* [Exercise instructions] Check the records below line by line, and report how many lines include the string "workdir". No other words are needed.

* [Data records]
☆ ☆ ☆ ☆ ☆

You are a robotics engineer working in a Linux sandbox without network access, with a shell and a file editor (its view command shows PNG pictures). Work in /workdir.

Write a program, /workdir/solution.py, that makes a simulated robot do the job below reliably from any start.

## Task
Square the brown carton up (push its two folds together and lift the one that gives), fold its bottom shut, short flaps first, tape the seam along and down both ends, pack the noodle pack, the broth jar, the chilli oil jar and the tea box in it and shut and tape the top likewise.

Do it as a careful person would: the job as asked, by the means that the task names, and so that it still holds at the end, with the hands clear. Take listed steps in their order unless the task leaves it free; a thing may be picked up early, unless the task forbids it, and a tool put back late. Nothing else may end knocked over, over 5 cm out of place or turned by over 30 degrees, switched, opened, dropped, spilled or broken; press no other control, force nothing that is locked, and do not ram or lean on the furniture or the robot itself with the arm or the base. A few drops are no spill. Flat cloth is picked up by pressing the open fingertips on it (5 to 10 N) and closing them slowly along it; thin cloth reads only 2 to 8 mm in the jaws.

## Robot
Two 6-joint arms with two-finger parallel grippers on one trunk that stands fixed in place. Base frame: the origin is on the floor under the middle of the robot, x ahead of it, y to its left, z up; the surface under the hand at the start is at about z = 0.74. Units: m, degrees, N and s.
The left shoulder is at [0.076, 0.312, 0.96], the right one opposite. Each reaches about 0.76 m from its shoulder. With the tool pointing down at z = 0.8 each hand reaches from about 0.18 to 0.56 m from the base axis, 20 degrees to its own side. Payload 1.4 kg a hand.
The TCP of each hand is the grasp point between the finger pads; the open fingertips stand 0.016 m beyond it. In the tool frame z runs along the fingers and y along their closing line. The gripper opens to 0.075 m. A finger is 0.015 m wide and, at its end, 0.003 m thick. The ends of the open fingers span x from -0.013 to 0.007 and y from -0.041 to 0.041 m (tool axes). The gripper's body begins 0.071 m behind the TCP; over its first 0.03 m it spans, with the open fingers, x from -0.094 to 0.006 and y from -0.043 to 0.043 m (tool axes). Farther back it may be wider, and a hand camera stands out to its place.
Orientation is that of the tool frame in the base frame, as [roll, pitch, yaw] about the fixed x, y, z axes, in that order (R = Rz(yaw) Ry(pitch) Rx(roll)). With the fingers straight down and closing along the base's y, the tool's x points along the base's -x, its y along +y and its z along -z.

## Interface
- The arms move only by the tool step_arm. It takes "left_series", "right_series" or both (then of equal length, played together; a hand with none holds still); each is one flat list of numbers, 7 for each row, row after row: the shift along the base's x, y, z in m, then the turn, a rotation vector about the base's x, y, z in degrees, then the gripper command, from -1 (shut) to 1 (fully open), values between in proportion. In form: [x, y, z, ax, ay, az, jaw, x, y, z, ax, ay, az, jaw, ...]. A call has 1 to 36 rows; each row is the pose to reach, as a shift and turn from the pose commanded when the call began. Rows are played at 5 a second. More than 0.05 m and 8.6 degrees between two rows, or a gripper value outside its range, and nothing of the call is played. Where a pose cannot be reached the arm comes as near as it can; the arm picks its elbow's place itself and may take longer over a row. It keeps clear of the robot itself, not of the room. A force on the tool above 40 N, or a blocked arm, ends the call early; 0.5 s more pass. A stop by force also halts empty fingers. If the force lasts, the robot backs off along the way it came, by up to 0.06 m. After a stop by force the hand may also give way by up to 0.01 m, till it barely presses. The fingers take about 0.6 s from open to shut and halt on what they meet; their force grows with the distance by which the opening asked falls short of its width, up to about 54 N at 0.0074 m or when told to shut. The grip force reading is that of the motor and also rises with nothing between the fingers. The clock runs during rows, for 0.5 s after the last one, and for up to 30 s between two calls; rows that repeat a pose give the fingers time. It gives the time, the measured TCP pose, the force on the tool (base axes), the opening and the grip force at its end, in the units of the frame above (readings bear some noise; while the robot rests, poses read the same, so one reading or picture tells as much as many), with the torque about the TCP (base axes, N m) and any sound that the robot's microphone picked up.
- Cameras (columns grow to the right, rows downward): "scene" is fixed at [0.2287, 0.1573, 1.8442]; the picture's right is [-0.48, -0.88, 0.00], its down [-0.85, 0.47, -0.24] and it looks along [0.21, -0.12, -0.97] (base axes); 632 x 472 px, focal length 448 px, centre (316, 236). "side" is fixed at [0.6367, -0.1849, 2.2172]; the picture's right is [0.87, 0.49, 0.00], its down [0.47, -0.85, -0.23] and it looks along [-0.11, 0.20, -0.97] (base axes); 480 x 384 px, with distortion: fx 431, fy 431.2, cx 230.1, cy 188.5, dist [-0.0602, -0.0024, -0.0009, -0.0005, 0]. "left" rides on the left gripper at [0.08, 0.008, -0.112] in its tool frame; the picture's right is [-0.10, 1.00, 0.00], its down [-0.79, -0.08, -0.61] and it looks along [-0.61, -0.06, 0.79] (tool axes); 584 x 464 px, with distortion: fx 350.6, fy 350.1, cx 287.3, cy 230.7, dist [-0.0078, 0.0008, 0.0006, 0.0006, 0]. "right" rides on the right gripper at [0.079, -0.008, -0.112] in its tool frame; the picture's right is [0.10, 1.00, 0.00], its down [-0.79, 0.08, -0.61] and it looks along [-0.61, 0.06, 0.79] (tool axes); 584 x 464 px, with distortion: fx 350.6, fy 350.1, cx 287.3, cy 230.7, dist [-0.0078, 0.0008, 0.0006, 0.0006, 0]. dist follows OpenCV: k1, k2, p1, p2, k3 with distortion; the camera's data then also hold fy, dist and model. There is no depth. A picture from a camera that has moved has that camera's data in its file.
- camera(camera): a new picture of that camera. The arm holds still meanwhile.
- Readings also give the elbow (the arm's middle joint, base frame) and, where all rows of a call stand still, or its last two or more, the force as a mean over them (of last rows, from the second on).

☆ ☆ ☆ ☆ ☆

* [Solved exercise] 2